Laura Smith, TC Assistant Professor of Counseling and Clinical Psychology, took these words, spoken by her grandfather at the kitchen table, to heart. Hailing from the mountains of Appalachia, in West Virginia, Smith’s family was poor and hard-working. Yet, as Smith recounts, this pairing—poverty and strength—has not been well-represented in a mainstream media that depicts poor mountain people as “dysfunctional in-breeders, lazy moonshiners or the Beverly Hillbillies.”

In her new book, Psychology, Poverty, and the End of Social Exclusion: Putting Our Practice to Work, published in August by Teachers College Press, Smith calls for “a new perspective to our understanding of poverty…that will suggest new horizons of service and advocacy that go beyond sympathy, charity, and conventional treatment modalities.” In other words, poverty is not simply a lack of money: it is a dynamic within the larger context of social class and hierarchy that should be considered by therapists who provide counseling to those who are poor.

“In the psychology field, there are lots of sincere altruistic intentions,” says Smith. “My hope is that this book will invite people to take a step back and look at the whole system.”

For clinicians, whose primary focus is the one-on-one relationship with clients, the idea of considering social hierarchy is relatively new. “It’s just not a traditional part of how we work,” says Smith, who points out that mental health professionals must also examine how they, too, are part of the system.

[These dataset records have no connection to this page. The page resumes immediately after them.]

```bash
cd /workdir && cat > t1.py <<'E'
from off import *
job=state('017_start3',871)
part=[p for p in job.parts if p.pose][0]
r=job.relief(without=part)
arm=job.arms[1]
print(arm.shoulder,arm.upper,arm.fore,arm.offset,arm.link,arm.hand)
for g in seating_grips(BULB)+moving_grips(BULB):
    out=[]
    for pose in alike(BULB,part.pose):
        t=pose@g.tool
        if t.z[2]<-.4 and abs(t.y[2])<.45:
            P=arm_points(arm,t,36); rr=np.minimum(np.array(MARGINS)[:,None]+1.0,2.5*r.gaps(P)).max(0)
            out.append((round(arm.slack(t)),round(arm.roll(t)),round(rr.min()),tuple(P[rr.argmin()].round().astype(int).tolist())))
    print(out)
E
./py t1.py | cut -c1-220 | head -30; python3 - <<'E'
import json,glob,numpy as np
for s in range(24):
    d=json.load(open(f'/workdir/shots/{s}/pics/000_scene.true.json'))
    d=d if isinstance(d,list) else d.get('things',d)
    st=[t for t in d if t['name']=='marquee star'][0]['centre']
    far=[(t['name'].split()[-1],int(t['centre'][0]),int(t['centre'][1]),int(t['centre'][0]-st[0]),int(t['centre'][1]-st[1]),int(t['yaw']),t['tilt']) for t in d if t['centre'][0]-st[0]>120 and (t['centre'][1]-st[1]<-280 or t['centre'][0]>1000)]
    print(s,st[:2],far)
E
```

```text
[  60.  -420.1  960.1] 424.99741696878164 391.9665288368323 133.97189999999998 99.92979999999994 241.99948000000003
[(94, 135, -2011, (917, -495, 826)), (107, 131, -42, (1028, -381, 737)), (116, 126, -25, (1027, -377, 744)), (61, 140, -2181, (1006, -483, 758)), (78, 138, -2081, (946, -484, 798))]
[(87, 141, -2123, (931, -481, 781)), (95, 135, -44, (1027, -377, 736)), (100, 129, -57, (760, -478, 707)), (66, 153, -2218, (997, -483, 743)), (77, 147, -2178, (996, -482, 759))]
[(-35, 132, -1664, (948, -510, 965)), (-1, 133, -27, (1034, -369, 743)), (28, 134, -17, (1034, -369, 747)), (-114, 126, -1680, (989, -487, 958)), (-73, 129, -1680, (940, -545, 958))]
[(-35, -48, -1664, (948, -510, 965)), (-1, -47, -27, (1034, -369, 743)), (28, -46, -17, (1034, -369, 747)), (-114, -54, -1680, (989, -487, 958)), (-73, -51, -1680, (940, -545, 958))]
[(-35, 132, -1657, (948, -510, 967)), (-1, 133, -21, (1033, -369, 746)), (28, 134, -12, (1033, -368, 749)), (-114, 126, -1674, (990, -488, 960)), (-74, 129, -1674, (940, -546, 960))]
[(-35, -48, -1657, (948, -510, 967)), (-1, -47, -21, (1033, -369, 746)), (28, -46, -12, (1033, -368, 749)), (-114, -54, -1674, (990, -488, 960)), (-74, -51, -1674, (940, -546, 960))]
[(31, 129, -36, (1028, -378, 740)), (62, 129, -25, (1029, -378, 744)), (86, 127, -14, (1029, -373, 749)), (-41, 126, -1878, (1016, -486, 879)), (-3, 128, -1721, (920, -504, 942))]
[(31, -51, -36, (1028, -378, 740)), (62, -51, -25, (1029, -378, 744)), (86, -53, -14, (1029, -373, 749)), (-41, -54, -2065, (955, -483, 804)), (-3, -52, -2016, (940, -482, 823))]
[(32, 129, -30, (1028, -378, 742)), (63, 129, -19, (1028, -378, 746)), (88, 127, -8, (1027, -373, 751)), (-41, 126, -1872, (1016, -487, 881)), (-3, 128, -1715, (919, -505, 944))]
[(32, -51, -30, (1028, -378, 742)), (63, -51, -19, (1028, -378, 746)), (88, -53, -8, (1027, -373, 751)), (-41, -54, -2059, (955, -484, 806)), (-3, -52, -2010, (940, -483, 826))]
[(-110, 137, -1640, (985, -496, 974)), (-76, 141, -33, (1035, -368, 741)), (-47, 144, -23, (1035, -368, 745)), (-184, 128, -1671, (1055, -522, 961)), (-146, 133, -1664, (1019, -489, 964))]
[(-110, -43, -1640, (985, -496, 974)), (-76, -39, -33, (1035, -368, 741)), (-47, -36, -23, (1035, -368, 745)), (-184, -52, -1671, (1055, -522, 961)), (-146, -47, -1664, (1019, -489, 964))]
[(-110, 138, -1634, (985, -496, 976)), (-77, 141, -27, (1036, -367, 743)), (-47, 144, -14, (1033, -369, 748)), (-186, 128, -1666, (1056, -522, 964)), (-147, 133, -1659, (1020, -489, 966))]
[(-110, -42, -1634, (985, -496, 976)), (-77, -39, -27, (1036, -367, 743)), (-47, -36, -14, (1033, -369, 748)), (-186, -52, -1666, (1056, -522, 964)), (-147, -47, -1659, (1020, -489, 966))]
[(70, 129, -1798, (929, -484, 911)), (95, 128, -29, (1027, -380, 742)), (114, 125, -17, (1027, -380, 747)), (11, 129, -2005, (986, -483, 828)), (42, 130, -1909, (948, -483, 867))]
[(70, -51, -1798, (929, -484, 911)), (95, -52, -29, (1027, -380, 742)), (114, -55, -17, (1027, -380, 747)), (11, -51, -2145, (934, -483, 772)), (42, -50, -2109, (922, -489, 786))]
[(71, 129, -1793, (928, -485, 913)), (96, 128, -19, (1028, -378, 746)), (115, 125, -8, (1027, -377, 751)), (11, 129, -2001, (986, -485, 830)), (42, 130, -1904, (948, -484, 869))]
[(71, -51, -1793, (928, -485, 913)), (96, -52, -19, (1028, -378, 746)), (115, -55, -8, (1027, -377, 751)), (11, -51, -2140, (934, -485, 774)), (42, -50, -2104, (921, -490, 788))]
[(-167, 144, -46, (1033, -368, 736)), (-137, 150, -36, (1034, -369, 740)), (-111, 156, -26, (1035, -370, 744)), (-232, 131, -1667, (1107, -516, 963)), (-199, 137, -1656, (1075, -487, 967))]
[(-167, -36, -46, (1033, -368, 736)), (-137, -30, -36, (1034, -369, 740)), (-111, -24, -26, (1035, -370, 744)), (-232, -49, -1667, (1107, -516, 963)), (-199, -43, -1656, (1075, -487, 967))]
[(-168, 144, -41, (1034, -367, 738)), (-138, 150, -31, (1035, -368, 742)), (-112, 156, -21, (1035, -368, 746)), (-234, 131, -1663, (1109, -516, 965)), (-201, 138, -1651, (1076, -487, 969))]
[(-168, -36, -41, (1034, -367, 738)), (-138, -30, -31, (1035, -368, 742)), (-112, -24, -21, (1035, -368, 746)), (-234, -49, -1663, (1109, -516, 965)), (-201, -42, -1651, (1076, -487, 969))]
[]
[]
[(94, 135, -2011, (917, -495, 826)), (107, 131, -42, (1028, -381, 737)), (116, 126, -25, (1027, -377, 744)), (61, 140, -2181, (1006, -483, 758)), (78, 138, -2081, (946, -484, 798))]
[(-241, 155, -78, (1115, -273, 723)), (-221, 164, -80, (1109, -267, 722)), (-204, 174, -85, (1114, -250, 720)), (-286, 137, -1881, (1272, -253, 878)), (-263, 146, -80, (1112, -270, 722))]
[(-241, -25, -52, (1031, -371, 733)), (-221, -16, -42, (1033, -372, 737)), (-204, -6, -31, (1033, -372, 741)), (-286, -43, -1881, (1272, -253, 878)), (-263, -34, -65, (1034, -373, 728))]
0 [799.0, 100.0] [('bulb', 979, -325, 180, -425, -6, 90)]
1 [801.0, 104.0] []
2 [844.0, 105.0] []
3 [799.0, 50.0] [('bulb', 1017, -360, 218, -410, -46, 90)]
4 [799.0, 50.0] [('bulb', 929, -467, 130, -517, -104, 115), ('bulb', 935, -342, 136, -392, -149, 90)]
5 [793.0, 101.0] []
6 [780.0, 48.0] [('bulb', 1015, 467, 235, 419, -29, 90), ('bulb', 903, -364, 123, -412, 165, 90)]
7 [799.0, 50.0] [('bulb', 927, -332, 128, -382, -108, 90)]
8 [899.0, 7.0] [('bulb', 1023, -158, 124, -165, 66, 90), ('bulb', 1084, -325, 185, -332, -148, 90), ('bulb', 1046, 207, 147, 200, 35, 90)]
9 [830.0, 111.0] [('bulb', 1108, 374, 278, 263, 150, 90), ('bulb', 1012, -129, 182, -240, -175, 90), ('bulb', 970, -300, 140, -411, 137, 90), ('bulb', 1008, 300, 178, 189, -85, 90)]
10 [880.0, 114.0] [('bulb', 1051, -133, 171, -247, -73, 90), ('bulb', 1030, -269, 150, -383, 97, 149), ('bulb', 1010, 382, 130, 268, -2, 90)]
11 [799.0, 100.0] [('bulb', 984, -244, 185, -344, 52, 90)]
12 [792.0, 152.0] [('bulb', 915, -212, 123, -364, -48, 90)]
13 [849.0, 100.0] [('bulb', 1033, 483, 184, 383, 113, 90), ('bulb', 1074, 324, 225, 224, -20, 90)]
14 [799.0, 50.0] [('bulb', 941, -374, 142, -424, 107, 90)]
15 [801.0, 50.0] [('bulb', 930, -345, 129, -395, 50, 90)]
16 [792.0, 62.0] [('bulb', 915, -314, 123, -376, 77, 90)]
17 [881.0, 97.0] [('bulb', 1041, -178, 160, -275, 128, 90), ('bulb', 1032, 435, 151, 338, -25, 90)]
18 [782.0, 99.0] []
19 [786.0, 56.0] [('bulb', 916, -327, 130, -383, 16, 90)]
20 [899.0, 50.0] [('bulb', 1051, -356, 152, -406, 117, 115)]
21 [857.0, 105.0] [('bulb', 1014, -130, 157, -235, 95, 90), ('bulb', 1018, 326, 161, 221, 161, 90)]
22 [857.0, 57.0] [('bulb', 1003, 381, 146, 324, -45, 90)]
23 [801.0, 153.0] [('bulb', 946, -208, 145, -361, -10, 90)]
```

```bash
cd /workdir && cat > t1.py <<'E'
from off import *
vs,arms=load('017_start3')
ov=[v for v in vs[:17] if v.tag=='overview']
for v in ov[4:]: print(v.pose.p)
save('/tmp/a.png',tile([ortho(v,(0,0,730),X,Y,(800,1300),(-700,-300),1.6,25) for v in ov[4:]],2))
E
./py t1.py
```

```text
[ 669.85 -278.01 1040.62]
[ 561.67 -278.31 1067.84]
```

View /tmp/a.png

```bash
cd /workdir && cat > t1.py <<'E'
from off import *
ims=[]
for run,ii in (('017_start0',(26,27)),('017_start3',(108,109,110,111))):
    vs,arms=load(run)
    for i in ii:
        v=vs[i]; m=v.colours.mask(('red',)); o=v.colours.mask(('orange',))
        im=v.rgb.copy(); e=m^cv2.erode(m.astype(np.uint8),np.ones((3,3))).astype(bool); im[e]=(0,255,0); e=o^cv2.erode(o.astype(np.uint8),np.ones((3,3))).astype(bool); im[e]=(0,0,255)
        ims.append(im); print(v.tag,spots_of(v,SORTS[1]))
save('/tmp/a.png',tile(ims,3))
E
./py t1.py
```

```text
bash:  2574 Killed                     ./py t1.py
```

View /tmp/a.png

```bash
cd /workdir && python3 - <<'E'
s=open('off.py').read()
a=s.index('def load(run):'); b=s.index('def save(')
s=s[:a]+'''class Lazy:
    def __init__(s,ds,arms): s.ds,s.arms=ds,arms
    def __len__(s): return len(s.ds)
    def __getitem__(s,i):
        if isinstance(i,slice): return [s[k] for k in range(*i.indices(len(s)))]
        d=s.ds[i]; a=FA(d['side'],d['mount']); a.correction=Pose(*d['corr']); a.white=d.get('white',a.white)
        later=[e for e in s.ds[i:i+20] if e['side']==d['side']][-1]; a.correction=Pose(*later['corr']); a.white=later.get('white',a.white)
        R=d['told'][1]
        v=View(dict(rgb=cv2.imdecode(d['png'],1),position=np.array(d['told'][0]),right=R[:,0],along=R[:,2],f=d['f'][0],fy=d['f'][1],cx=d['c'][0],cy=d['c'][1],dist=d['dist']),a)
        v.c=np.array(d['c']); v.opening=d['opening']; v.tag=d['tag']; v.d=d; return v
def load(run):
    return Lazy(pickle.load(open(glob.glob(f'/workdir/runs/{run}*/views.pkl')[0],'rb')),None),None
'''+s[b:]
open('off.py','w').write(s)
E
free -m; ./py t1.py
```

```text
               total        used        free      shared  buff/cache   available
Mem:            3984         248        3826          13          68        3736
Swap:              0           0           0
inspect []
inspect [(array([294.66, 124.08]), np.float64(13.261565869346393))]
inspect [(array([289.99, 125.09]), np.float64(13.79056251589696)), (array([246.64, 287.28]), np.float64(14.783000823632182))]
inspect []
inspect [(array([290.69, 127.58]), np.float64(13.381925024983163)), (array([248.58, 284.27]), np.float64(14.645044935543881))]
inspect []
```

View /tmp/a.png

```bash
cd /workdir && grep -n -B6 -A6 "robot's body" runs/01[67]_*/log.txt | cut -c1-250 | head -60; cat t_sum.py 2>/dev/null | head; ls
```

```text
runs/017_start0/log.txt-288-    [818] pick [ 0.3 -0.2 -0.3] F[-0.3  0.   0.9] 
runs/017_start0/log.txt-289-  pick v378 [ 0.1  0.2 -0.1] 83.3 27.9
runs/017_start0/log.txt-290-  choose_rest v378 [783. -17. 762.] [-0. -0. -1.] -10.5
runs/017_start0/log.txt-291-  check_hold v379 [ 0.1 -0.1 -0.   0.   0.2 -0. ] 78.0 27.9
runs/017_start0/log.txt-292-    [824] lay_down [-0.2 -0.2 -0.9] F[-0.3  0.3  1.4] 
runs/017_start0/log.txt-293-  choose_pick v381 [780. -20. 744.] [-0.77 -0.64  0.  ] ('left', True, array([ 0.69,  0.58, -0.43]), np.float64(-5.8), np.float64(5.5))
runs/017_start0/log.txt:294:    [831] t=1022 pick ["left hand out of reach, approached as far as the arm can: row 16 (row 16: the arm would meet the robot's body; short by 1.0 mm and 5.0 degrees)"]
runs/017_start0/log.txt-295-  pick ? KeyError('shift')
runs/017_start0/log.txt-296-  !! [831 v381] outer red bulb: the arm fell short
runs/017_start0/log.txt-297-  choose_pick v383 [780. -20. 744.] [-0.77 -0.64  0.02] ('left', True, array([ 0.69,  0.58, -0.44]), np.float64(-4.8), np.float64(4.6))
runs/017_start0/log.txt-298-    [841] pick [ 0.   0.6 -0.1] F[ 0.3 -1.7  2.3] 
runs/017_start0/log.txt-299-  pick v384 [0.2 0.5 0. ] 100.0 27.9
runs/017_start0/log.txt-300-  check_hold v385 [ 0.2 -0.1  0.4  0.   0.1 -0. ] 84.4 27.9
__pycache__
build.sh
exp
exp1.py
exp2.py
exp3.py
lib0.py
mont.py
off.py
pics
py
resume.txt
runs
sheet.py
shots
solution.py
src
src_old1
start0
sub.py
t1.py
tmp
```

That is: What is the therapist’s own hierarchical position, and how might that be relevant in the clinical setting?

Psychology, Poverty, and the End of Social Exclusion provides concrete methods for professionals to incorporate such new considerations in their daily practices.

One such approach is for the therapist to co-create therapeutic experiences with individual patients or even an entire community. Smith recalls the time she was working in concert with a community-based organization in a poor area, and community members expressed a need for additional therapeutic components to supplement talk therapy. Smith collaborated with the organization’s staff and community members to figure out what these additional components might be. After much discussion and reflection, a program was collaboratively designed to support “whole person emotional well-being”—which, in the case of this community, meant including education and vocational resources to lessen the sense of isolation and loneliness that many youth had reported in the face of limited neighborhood opportunities. As one 19 year old had put it to Smith, “What can I do? I don’t play sports, I don’t play music, and I don’t want to sell drugs.”

Drawing on extensive research from her colleagues, Smith also dedicates a chapter of her book to first-hand accounts of people living in poverty, to bring their stories, feelings and opinions to light. Of poverty in general, Theresa Funicello, a welfare mother, says, “How do you make public what so many people more powerful than you are trying their damndest to keep secret?” For Smith, writing Psychology, Poverty, and the End of Social Exclusion has been part of the answer.